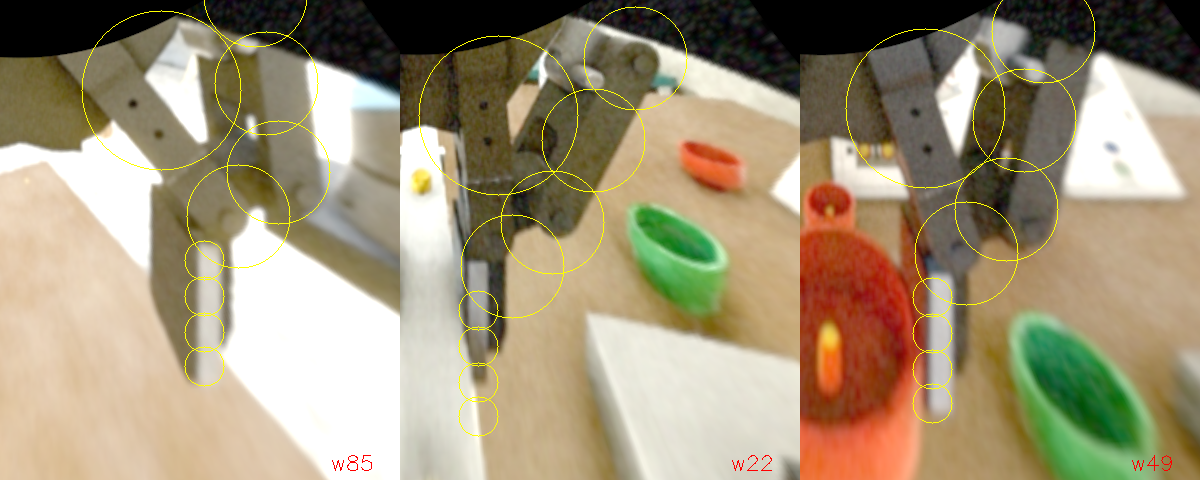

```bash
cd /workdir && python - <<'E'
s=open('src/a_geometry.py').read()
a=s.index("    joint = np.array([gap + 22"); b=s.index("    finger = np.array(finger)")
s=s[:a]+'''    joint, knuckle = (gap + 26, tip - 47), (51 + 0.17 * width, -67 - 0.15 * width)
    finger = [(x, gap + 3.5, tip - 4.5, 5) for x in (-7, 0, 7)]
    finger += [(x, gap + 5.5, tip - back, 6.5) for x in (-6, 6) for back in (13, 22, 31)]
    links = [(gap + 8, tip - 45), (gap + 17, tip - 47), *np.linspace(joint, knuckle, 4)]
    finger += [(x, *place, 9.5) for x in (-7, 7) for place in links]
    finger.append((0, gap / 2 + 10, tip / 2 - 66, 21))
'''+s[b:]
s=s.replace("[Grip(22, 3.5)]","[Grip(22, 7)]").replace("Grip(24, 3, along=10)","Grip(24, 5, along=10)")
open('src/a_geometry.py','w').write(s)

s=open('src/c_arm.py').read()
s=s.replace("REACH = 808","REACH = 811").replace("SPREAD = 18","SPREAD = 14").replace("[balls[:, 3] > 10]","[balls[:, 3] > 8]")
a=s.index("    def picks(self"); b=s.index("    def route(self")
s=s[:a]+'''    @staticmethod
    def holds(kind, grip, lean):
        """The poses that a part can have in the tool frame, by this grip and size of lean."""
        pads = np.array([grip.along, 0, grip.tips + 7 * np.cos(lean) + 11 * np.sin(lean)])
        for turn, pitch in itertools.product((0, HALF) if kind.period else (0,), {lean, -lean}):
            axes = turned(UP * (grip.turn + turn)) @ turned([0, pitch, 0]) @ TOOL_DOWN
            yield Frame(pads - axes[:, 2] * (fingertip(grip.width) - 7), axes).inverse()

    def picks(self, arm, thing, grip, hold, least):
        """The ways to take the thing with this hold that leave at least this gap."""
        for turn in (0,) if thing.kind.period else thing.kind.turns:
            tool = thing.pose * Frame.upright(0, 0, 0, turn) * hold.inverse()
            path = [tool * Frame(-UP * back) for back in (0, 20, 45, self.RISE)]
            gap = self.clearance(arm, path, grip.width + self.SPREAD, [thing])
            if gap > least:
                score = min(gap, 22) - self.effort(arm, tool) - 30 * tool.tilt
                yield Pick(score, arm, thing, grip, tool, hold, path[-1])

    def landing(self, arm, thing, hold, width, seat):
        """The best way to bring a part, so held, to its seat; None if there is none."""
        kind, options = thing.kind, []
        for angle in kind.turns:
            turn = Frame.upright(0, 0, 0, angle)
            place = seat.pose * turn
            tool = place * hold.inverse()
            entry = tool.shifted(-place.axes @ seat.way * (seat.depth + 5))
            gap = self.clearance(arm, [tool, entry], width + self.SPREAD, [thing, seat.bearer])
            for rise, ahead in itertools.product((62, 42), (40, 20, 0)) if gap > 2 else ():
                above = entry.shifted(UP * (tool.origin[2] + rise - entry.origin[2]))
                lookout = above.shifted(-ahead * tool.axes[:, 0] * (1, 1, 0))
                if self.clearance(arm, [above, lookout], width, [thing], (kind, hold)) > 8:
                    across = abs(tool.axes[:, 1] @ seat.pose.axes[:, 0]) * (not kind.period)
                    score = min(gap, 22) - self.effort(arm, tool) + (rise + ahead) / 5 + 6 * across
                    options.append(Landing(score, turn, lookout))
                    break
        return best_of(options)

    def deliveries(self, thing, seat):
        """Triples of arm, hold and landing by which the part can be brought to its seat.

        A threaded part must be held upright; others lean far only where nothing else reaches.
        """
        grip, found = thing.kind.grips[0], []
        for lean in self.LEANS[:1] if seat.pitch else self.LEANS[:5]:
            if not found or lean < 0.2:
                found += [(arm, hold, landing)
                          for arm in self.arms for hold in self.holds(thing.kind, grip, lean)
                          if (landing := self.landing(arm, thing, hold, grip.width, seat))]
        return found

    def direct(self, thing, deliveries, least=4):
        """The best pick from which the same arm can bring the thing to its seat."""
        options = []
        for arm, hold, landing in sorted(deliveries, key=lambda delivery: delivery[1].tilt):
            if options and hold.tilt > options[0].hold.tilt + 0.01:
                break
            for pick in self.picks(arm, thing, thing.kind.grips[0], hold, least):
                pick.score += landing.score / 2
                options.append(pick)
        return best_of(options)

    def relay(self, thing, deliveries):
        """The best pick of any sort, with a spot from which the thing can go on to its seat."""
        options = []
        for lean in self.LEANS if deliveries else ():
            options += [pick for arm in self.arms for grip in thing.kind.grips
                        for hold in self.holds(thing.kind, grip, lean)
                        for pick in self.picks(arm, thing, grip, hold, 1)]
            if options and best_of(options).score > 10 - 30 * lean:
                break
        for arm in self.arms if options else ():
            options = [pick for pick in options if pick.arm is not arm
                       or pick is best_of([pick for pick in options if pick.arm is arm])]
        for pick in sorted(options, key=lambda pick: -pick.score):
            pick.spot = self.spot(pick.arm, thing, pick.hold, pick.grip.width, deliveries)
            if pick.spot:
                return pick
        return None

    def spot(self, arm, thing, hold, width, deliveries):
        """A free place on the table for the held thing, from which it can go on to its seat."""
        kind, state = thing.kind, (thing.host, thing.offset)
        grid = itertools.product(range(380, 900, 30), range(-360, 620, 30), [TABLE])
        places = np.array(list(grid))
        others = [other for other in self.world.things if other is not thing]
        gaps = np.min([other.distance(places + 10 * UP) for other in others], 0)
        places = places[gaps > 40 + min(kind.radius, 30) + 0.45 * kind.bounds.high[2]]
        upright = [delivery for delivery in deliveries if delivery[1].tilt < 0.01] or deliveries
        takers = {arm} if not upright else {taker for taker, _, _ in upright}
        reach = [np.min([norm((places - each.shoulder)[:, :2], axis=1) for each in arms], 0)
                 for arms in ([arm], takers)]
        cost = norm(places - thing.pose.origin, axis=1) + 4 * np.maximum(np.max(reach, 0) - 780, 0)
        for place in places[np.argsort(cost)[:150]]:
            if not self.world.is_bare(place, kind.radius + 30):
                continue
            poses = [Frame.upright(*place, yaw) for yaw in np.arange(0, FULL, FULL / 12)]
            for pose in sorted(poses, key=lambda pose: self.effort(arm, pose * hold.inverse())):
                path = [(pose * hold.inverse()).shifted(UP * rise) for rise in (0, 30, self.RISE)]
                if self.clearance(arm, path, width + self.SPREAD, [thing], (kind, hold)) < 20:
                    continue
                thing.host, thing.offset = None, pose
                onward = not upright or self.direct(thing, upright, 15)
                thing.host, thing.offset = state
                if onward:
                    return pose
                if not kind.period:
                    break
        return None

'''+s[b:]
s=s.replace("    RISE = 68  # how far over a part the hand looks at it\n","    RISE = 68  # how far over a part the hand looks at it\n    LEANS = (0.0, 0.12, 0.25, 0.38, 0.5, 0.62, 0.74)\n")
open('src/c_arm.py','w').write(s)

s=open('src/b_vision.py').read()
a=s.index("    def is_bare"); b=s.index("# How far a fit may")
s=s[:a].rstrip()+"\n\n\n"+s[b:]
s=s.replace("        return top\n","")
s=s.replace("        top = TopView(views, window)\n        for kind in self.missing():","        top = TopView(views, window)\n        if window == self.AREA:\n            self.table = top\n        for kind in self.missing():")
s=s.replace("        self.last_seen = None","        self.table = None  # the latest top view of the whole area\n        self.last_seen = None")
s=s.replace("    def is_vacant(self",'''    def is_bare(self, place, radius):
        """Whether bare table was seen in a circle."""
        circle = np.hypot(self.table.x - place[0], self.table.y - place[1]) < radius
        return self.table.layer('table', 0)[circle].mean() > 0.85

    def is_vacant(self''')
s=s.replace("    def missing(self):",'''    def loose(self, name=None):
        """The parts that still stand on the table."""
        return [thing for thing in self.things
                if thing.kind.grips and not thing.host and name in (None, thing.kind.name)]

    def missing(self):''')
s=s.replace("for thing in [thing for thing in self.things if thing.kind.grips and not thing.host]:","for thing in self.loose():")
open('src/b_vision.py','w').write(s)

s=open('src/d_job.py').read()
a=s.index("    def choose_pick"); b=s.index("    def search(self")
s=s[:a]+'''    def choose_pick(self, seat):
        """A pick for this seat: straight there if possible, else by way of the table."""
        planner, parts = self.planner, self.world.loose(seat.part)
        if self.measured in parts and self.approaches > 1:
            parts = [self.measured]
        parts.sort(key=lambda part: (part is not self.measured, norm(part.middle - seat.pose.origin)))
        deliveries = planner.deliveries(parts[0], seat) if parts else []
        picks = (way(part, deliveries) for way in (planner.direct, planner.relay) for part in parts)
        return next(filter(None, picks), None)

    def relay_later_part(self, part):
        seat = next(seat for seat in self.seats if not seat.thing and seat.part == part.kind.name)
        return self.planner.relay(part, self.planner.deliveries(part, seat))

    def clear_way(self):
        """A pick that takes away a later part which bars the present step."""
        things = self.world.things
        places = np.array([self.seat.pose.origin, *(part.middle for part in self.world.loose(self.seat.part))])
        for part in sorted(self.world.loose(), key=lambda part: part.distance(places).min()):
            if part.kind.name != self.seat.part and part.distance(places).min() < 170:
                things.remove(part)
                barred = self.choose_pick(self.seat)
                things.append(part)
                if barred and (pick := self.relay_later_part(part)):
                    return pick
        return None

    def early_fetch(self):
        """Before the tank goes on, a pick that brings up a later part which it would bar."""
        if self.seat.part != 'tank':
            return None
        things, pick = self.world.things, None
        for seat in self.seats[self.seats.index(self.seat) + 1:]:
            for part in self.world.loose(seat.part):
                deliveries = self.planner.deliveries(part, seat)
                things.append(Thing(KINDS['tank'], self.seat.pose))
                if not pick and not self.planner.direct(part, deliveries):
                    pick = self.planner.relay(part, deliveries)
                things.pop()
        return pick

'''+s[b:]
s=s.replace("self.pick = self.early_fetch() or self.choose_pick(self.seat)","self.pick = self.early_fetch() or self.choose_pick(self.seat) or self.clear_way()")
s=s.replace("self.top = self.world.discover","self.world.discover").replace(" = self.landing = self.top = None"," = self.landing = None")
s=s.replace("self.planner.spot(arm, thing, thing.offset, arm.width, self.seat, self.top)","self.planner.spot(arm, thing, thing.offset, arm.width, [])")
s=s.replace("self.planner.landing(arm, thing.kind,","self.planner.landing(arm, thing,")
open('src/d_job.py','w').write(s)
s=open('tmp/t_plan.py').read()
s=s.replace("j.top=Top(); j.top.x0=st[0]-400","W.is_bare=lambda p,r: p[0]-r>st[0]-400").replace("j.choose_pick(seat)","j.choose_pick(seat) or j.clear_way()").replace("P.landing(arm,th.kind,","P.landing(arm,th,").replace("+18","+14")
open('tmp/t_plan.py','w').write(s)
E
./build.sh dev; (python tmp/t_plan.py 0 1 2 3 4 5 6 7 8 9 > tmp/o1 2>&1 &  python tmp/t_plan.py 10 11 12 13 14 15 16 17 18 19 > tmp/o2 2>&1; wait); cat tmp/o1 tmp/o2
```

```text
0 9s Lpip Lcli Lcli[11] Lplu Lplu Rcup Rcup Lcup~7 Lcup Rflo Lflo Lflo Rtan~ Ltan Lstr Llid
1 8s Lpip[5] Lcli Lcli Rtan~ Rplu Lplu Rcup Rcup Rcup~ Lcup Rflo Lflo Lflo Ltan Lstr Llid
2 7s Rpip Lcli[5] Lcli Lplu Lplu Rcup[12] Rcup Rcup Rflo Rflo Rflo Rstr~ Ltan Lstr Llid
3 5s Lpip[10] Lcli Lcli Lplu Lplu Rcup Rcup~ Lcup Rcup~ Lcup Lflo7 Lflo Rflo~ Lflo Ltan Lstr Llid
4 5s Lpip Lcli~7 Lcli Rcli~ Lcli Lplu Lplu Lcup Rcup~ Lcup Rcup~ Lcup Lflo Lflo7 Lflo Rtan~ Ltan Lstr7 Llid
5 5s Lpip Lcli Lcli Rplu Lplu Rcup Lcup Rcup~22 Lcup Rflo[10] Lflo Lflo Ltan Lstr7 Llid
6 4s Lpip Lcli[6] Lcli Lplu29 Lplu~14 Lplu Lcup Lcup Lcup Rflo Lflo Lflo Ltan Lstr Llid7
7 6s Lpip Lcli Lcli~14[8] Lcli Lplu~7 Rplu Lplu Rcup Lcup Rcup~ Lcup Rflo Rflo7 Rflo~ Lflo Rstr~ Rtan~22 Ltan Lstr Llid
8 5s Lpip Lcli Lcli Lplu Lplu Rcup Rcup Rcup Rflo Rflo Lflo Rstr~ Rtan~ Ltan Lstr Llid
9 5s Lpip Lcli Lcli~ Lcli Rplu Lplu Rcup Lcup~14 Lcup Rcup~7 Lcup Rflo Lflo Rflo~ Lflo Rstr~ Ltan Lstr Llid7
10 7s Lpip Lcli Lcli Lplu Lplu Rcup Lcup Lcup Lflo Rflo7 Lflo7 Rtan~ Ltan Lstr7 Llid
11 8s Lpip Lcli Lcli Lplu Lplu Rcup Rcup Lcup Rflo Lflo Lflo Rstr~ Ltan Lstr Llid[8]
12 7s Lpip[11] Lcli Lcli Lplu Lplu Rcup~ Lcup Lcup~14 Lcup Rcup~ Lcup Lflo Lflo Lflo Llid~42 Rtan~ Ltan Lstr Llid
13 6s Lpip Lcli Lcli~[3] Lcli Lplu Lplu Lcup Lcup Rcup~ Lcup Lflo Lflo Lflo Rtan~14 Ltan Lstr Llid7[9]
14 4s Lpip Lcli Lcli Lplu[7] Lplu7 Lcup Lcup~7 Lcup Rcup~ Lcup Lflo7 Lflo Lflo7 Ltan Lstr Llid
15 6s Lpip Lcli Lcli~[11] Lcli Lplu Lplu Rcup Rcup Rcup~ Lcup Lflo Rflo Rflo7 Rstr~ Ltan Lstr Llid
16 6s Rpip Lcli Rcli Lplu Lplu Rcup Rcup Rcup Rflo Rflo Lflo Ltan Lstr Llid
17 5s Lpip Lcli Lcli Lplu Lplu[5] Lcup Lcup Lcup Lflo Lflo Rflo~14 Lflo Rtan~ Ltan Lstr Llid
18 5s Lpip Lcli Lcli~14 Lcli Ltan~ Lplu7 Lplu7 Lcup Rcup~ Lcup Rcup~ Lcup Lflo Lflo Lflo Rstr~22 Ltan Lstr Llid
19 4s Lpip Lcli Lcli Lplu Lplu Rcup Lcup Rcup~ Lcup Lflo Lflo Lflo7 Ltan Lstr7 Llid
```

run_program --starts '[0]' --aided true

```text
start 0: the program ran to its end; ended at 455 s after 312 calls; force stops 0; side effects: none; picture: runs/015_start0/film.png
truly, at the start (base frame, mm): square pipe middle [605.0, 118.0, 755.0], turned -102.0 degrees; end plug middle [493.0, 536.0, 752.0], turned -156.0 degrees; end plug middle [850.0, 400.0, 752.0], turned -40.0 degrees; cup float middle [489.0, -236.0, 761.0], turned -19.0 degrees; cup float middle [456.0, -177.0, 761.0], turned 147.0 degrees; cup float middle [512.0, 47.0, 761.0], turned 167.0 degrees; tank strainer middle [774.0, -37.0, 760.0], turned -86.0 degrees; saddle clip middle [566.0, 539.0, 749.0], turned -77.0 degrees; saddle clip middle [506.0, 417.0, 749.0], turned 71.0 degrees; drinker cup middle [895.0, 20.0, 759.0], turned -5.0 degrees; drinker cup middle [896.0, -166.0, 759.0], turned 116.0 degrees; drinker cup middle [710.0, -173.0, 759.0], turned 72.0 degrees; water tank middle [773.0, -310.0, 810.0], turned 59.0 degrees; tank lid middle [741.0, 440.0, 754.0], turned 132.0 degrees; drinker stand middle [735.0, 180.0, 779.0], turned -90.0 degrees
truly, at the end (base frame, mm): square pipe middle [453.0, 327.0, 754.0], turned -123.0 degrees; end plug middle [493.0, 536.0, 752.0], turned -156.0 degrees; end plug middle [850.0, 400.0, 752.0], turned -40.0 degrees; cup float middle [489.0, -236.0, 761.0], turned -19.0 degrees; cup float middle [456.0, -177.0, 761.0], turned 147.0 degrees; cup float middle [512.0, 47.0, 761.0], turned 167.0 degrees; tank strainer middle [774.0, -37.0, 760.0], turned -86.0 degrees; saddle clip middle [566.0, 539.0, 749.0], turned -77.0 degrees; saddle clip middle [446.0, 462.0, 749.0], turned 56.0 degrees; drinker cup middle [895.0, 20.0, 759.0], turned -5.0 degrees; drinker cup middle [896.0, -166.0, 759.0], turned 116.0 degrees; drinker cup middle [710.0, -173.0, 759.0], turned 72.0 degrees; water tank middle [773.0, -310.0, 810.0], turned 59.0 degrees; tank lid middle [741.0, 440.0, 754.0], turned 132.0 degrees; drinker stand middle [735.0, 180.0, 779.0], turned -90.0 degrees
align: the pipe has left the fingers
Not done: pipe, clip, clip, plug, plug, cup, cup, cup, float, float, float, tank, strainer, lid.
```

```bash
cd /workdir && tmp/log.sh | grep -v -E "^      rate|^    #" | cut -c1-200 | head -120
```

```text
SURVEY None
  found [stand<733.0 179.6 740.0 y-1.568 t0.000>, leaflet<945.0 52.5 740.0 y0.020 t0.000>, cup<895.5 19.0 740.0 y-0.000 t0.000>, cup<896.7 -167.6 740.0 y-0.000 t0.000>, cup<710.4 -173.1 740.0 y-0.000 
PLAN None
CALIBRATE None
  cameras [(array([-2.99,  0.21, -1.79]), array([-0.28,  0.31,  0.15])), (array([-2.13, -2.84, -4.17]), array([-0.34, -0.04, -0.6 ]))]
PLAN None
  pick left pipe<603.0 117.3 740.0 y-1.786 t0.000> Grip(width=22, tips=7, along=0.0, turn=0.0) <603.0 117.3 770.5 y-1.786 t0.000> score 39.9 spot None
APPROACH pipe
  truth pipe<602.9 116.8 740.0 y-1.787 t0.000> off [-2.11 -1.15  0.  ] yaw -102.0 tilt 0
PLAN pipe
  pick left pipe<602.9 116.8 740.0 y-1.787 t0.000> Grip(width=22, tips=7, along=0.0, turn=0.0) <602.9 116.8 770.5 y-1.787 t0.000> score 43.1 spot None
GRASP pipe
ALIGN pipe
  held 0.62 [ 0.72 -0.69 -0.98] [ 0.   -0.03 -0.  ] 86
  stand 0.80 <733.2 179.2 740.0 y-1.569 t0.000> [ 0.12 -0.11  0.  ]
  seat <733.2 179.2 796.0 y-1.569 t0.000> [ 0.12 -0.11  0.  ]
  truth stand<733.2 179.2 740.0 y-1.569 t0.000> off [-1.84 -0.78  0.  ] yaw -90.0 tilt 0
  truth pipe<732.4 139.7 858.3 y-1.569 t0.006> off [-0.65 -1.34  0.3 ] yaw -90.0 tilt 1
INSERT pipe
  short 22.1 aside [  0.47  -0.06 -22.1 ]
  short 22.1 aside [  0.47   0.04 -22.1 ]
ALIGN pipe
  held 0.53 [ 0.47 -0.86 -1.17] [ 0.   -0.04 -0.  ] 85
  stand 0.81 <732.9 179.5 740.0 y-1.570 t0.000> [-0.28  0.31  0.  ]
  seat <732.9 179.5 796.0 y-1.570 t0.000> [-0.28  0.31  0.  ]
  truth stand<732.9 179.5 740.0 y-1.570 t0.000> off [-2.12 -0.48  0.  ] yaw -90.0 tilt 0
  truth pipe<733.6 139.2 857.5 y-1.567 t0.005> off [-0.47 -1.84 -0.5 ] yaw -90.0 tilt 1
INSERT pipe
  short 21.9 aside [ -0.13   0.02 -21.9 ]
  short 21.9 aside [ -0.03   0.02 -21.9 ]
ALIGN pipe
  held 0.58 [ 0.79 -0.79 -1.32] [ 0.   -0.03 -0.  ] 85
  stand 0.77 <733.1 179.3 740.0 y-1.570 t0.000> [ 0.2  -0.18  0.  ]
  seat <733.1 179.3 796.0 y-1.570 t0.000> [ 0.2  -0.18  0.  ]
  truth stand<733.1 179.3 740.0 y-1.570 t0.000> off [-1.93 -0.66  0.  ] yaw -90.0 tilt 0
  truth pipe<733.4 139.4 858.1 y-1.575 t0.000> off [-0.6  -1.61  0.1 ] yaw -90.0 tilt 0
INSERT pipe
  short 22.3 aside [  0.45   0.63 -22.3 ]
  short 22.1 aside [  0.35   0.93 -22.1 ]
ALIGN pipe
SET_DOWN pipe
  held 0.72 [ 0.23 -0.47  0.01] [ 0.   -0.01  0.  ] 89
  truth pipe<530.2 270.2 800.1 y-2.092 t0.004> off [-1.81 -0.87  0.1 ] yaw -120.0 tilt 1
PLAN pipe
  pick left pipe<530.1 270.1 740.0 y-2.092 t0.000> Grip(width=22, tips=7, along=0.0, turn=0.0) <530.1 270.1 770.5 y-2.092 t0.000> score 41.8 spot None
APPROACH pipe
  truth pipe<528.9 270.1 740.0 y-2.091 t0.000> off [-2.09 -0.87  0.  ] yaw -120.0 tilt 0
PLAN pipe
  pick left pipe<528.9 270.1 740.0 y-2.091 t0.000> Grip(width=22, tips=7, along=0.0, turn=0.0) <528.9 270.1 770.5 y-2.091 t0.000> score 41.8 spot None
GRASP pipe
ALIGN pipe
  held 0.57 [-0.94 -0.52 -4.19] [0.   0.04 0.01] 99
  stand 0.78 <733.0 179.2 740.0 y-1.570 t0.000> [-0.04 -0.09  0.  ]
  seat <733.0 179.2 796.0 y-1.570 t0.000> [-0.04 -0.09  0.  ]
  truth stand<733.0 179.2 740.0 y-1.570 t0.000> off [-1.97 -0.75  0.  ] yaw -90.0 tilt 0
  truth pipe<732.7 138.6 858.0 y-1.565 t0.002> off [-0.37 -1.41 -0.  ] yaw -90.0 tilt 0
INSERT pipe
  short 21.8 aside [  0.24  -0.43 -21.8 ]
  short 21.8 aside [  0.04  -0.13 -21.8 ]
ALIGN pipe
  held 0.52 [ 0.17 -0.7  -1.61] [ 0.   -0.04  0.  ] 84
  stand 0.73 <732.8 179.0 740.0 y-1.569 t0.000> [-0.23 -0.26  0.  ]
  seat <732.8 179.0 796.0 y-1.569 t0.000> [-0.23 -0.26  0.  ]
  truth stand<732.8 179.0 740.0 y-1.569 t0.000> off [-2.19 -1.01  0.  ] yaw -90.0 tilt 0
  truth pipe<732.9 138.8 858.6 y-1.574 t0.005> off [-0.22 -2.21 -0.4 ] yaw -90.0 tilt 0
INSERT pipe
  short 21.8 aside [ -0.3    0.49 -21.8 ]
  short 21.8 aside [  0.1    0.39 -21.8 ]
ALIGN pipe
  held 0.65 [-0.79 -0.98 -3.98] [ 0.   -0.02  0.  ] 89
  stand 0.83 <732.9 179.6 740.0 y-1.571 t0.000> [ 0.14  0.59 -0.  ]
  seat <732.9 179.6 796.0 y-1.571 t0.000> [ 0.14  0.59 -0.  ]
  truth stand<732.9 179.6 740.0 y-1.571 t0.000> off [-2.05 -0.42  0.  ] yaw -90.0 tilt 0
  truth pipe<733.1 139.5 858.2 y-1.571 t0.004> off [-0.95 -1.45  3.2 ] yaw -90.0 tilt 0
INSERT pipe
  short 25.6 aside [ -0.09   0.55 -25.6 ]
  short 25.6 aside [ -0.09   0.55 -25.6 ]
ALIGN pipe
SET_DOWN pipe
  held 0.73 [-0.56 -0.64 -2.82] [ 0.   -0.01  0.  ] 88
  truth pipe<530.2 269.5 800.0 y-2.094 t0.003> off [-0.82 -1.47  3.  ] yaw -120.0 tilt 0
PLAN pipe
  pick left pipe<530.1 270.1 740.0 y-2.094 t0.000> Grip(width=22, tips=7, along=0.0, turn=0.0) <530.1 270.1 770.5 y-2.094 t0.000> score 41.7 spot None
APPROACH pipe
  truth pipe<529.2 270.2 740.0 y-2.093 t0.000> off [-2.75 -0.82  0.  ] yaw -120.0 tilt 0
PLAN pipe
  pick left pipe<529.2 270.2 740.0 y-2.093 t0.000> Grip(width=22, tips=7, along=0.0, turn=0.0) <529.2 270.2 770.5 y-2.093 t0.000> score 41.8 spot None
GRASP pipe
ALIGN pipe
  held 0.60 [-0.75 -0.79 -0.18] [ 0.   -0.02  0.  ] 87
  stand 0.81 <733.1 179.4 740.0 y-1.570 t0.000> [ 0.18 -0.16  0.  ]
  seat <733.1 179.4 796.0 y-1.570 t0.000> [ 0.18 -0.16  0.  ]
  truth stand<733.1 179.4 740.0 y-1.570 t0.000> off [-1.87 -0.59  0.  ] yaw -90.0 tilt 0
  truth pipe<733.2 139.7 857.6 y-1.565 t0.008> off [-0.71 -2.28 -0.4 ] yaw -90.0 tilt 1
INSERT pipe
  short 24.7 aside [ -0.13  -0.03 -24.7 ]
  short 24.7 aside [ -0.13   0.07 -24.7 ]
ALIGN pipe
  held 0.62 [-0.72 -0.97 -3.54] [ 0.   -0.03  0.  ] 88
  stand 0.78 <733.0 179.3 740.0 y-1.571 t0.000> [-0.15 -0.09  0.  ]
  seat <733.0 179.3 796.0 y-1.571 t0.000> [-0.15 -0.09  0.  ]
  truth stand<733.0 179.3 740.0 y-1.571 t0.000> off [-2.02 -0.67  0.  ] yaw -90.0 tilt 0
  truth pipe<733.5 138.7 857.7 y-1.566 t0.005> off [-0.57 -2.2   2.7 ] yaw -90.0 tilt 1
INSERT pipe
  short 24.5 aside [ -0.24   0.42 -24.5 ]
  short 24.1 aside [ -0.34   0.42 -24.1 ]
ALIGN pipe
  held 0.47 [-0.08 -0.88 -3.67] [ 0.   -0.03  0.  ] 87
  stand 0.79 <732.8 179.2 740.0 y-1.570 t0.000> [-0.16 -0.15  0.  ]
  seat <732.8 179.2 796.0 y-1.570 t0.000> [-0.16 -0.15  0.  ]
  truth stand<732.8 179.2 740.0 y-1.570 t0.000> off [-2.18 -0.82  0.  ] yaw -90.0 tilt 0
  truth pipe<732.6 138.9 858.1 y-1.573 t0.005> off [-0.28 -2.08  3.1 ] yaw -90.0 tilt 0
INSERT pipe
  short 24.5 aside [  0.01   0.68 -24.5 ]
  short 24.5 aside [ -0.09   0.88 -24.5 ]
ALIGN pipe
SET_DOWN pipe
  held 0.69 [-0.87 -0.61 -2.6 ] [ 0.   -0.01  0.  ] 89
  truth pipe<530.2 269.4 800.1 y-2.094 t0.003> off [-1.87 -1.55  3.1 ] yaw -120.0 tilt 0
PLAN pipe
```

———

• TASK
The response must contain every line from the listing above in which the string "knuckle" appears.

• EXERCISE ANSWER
s=s[:a]+'''    joint, knuckle = (gap + 26, tip - 47), (51 + 0.17 * width, -67 - 0.15 * width)
    links = [(gap + 8, tip - 45), (gap + 17, tip - 47), *np.linspace(joint, knuckle, 4)]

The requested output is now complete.